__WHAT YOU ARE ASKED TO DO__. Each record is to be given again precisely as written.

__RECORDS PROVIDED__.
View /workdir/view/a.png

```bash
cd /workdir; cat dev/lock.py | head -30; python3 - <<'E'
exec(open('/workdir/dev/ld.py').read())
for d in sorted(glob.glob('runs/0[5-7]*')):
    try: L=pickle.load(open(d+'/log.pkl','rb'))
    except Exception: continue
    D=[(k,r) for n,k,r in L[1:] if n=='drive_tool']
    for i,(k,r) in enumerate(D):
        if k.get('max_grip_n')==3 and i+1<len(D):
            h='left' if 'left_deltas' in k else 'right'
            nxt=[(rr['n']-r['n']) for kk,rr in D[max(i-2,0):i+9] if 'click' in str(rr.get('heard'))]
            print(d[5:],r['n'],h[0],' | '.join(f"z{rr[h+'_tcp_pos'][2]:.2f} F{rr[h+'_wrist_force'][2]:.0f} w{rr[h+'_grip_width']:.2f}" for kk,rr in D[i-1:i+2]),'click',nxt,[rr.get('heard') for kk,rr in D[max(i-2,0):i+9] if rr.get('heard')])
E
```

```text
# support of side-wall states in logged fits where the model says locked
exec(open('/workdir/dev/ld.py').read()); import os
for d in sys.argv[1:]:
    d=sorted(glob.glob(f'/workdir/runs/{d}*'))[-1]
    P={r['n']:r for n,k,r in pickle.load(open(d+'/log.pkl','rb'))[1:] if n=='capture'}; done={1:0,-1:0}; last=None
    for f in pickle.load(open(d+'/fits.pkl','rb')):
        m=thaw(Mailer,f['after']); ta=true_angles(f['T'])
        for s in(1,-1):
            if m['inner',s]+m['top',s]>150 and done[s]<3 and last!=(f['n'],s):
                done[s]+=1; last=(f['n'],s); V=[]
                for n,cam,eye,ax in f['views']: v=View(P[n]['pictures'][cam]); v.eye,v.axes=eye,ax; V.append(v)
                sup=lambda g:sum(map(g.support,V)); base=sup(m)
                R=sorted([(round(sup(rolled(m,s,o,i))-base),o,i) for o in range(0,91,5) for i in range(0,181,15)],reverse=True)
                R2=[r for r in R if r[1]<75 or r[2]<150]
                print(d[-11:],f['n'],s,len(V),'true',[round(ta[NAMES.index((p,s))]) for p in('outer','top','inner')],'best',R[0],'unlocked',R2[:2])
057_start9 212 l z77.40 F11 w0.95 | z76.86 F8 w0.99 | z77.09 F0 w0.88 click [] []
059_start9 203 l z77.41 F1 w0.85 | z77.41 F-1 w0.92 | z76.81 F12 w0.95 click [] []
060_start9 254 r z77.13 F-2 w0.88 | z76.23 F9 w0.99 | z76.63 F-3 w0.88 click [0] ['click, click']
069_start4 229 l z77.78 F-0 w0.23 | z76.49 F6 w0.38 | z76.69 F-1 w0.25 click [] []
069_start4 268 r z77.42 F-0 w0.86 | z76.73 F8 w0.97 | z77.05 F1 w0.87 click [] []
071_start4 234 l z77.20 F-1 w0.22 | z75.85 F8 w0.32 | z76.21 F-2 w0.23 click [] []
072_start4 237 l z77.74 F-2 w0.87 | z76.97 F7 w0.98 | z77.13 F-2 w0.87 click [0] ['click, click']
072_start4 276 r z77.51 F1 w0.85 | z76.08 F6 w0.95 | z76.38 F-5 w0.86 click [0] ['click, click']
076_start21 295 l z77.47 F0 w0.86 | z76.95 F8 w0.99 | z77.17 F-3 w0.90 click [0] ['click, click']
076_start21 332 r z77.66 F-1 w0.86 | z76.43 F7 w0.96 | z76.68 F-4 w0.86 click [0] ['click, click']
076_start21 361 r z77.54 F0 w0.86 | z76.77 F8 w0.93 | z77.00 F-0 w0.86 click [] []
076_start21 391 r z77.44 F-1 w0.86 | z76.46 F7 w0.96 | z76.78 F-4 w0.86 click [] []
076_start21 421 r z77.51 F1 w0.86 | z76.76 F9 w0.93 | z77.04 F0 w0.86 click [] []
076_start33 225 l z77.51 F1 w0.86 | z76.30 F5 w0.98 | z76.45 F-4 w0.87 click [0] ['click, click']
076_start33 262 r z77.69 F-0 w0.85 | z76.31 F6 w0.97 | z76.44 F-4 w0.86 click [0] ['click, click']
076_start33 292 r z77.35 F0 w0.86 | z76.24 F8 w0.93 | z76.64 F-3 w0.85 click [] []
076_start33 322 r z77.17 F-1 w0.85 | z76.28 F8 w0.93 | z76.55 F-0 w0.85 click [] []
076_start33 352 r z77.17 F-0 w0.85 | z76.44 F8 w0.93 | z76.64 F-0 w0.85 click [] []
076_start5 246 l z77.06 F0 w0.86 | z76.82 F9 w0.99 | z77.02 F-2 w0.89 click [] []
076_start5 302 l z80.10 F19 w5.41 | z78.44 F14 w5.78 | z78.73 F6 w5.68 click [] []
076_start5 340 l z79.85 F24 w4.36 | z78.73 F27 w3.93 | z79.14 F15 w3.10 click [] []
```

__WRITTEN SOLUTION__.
View /workdir/view/a.png

```bash
cd /workdir; cat dev/lock.py | head -30; python3 - <<'E'
exec(open('/workdir/dev/ld.py').read())
for d in sorted(glob.glob('runs/0[5-7]*')):
    try: L=pickle.load(open(d+'/log.pkl','rb'))
    except Exception: continue
    D=[(k,r) for n,k,r in L[1:] if n=='drive_tool']
    for i,(k,r) in enumerate(D):
        if k.get('max_grip_n')==3 and i+1<len(D):
            h='left' if 'left_deltas' in k else 'right'
            nxt=[(rr['n']-r['n']) for kk,rr in D[max(i-2,0):i+9] if 'click' in str(rr.get('heard'))]
            print(d[5:],r['n'],h[0],' | '.join(f"z{rr[h+'_tcp_pos'][2]:.2f} F{rr[h+'_wrist_force'][2]:.0f} w{rr[h+'_grip_width']:.2f}" for kk,rr in D[i-1:i+2]),'click',nxt,[rr.get('heard') for kk,rr in D[max(i-2,0):i+9] if rr.get('heard')])
E
```

```text
# support of side-wall states in logged fits where the model says locked
exec(open('/workdir/dev/ld.py').read()); import os
for d in sys.argv[1:]:
    d=sorted(glob.glob(f'/workdir/runs/{d}*'))[-1]
    P={r['n']:r for n,k,r in pickle.load(open(d+'/log.pkl','rb'))[1:] if n=='capture'}; done={1:0,-1:0}; last=None
    for f in pickle.load(open(d+'/fits.pkl','rb')):
        m=thaw(Mailer,f['after']); ta=true_angles(f['T'])
        for s in(1,-1):
            if m['inner',s]+m['top',s]>150 and done[s]<3 and last!=(f['n'],s):
                done[s]+=1; last=(f['n'],s); V=[]
                for n,cam,eye,ax in f['views']: v=View(P[n]['pictures'][cam]); v.eye,v.axes=eye,ax; V.append(v)
                sup=lambda g:sum(map(g.support,V)); base=sup(m)
                R=sorted([(round(sup(rolled(m,s,o,i))-base),o,i) for o in range(0,91,5) for i in range(0,181,15)],reverse=True)
                R2=[r for r in R if r[1]<75 or r[2]<150]
                print(d[-11:],f['n'],s,len(V),'true',[round(ta[NAMES.index((p,s))]) for p in('outer','top','inner')],'best',R[0],'unlocked',R2[:2])
057_start9 212 l z77.40 F11 w0.95 | z76.86 F8 w0.99 | z77.09 F0 w0.88 click [] []
059_start9 203 l z77.41 F1 w0.85 | z77.41 F-1 w0.92 | z76.81 F12 w0.95 click [] []
060_start9 254 r z77.13 F-2 w0.88 | z76.23 F9 w0.99 | z76.63 F-3 w0.88 click [0] ['click, click']
069_start4 229 l z77.78 F-0 w0.23 | z76.49 F6 w0.38 | z76.69 F-1 w0.25 click [] []
069_start4 268 r z77.42 F-0 w0.86 | z76.73 F8 w0.97 | z77.05 F1 w0.87 click [] []
071_start4 234 l z77.20 F-1 w0.22 | z75.85 F8 w0.32 | z76.21 F-2 w0.23 click [] []
072_start4 237 l z77.74 F-2 w0.87 | z76.97 F7 w0.98 | z77.13 F-2 w0.87 click [0] ['click, click']
072_start4 276 r z77.51 F1 w0.85 | z76.08 F6 w0.95 | z76.38 F-5 w0.86 click [0] ['click, click']
076_start21 295 l z77.47 F0 w0.86 | z76.95 F8 w0.99 | z77.17 F-3 w0.90 click [0] ['click, click']
076_start21 332 r z77.66 F-1 w0.86 | z76.43 F7 w0.96 | z76.68 F-4 w0.86 click [0] ['click, click']
076_start21 361 r z77.54 F0 w0.86 | z76.77 F8 w0.93 | z77.00 F-0 w0.86 click [] []
076_start21 391 r z77.44 F-1 w0.86 | z76.46 F7 w0.96 | z76.78 F-4 w0.86 click [] []
076_start21 421 r z77.51 F1 w0.86 | z76.76 F9 w0.93 | z77.04 F0 w0.86 click [] []
076_start33 225 l z77.51 F1 w0.86 | z76.30 F5 w0.98 | z76.45 F-4 w0.87 click [0] ['click, click']
076_start33 262 r z77.69 F-0 w0.85 | z76.31 F6 w0.97 | z76.44 F-4 w0.86 click [0] ['click, click']
076_start33 292 r z77.35 F0 w0.86 | z76.24 F8 w0.93 | z76.64 F-3 w0.85 click [] []
076_start33 322 r z77.17 F-1 w0.85 | z76.28 F8 w0.93 | z76.55 F-0 w0.85 click [] []
076_start33 352 r z77.17 F-0 w0.85 | z76.44 F8 w0.93 | z76.64 F-0 w0.85 click [] []
076_start5 246 l z77.06 F0 w0.86 | z76.82 F9 w0.99 | z77.02 F-2 w0.89 click [] []
076_start5 302 l z80.10 F19 w5.41 | z78.44 F14 w5.78 | z78.73 F6 w5.68 click [] []
076_start5 340 l z79.85 F24 w4.36 | z78.73 F27 w3.93 | z79.14 F15 w3.10 click [] []
```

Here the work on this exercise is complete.